Torlyri smiled. “There’s very little difference. But why do you ask? Do you think Koshmar ought to take a mate?”

“Koshmar?” Taniane burst into laughter. The thought of Koshmar with a mate was absurd. “No, of course not!”

“Well, you asked.”

“I was just speaking generally. Now that so many of our customs have changed, I wondered if that would too. Almost everyone is mating now, not just the breeders. Maybe a time will come when the chieftain mates also.”

“Very likely it will,” said Torlyri. “But not, I think, Koshmar.”

“Would that trouble you, if Koshmar mated?”

“We are twining-partners. That wouldn’t change, if she were to mate. Or if I were. The twining bond remains strong always, regardless. But Koshmar is not at all the sort to give herself to a man.”

“No. Not at all.” Taniane paused a moment. “Are you, Torlyri?”

Torlyri smiled. “I confess that I’ve been asking myself the same thing lately.”

“The offering-woman is another one who by custom never has mated, am I right? Like the chieftain, like the chronicler. But everything’s changing so fast. The offering-woman might take a mate too now. And even the chronicler.”
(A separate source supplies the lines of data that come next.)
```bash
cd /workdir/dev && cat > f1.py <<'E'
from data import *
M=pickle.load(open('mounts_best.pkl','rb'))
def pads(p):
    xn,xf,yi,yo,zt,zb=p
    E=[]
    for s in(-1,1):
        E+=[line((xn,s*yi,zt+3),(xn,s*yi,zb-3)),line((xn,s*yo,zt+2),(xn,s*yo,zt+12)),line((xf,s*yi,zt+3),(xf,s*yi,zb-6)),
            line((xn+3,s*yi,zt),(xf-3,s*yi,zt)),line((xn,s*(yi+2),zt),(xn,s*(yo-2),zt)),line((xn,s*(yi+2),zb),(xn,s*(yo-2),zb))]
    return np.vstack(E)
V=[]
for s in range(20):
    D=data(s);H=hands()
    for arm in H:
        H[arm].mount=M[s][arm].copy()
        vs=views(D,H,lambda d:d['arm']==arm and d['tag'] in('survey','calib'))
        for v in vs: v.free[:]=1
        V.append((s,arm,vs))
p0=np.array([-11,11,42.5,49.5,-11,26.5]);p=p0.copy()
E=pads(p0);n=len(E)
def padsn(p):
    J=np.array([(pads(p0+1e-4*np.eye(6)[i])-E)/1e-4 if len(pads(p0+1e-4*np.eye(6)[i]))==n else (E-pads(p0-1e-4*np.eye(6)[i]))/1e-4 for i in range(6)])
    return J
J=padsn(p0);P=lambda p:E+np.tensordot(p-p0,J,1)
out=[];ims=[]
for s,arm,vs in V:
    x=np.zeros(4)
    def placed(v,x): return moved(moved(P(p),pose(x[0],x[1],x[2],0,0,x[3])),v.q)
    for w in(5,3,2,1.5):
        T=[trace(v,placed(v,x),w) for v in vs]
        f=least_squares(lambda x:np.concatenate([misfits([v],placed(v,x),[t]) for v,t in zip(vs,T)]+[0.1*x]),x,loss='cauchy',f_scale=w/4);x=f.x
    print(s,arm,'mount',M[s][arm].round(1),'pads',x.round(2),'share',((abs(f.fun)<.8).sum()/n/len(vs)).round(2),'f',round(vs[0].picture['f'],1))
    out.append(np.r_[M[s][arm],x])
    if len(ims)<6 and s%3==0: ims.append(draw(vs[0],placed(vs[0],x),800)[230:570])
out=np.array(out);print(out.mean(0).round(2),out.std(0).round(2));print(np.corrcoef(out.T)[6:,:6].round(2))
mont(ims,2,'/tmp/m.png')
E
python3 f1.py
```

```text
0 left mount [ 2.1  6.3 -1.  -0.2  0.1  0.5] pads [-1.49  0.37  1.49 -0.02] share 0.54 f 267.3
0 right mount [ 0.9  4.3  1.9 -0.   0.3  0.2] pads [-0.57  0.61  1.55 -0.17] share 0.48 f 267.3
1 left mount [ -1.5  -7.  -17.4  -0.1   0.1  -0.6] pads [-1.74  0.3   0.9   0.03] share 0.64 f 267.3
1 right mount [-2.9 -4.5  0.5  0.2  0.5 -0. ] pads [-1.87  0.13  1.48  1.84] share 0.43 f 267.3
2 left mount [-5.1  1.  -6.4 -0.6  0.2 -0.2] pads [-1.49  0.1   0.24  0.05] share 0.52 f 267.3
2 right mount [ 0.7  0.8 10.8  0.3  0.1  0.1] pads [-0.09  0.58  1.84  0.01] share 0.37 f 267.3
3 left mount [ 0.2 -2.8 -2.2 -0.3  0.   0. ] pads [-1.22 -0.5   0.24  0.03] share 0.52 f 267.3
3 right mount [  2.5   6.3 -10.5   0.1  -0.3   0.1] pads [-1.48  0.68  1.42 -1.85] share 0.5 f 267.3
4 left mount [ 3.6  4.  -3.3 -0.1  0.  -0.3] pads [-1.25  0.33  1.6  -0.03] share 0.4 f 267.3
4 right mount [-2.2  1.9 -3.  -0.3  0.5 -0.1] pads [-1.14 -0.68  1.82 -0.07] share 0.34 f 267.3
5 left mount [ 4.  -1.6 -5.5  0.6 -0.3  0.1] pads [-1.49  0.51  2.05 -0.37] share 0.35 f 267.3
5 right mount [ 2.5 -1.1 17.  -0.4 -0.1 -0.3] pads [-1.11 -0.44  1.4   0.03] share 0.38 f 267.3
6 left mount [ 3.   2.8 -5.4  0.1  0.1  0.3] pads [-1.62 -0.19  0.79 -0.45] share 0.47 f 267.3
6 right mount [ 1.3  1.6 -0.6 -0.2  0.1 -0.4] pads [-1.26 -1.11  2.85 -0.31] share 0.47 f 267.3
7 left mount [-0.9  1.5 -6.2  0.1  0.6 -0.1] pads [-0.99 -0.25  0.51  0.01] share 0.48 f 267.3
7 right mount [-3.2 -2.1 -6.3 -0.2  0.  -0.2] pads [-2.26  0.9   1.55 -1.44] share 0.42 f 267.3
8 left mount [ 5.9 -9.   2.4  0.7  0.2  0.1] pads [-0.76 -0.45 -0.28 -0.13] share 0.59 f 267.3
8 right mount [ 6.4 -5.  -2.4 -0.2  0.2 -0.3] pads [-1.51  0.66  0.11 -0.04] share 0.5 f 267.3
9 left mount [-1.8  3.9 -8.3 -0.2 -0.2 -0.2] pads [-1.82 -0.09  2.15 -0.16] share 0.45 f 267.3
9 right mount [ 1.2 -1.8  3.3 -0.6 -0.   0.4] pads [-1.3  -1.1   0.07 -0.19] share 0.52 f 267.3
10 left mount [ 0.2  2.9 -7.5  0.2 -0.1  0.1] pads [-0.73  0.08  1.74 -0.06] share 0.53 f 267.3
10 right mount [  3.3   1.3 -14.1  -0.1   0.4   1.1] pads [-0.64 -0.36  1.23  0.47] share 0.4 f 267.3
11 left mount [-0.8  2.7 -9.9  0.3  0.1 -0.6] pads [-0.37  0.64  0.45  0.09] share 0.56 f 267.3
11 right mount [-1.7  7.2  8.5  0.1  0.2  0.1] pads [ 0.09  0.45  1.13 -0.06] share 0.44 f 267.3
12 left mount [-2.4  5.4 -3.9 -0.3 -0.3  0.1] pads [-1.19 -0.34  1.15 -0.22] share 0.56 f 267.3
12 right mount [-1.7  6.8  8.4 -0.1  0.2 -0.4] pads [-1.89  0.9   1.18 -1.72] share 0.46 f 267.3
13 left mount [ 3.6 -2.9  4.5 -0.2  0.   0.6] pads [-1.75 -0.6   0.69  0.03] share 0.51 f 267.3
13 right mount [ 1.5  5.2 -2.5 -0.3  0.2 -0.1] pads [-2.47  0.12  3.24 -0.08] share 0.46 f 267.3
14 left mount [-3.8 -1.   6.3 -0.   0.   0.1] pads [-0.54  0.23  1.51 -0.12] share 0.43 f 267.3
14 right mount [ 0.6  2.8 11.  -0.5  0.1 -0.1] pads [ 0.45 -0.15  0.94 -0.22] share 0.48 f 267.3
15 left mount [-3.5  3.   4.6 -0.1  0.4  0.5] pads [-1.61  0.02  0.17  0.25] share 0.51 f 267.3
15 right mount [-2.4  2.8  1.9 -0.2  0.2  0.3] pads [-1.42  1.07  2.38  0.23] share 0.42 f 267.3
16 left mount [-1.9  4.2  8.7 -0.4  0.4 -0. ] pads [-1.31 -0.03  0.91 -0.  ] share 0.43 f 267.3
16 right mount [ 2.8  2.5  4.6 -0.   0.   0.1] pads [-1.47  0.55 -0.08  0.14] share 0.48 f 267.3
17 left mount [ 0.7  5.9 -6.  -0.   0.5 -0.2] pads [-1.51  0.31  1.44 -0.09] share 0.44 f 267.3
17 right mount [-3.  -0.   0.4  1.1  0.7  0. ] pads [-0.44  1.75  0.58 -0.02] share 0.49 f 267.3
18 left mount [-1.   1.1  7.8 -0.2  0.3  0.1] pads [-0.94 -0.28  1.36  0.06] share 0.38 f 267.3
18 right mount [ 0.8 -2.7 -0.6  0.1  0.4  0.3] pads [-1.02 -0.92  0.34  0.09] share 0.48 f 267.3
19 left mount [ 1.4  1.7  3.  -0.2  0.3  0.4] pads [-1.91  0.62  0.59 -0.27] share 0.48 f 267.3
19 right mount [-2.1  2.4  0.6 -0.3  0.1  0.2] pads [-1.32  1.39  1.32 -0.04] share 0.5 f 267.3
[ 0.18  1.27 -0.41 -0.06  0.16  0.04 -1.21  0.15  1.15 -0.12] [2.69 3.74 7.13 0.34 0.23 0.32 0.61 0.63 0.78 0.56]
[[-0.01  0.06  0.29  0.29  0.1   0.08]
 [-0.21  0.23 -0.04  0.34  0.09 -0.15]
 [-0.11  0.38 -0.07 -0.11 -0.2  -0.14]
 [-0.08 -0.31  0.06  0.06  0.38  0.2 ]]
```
Torlyri’s eyes sparkled with gentle amusement. “Even the chronicler, yes. You’d like that, wouldn’t you?”

Taniane looked away. “I was speaking in general terms.”

“Forgive me. I thought you might have some special reason.”

“No. No! Do you think I’d have Hresh even if he asked me? That weird boy, who pokes his nose in dusty places all day long, and never says a word to anyone any more—”

“Hresh is unusual, yes. But so are you, Taniane.”

“Am I?” she said, startled. “How?”

“You are, that’s all. There’s more to you than I think most people suspect.”

“Do you think so? Do you?” She considered the idea. Unusual? Me? Taniane preened herself. She knew it was childish and foolish to react with such obvious pleasure; but no one had ever praised her before, and to hear such things from Torlyri — from Torlyri —

Impulsively she embraced the older woman. They held each other tightly a moment. Then Taniane let go and backed away.

“Oh, Torlyri, I do hope you find the mate you want, if that’s what you’ve decided to do.”

“Wait, now!” cried Torlyri, laughing. “When did I say I had decided to do anything? Only that I was beginning to ask myself if such a thing was proper for me. That’s all.”

“You should mate,” said Taniane. “Everyone should. The chieftain should — the next chieftain, the one after Koshmar. The chronicler should. In this New Springtime no one should be alone. Don’t you think so, Torlyri? Everything is changing! Everything must change!”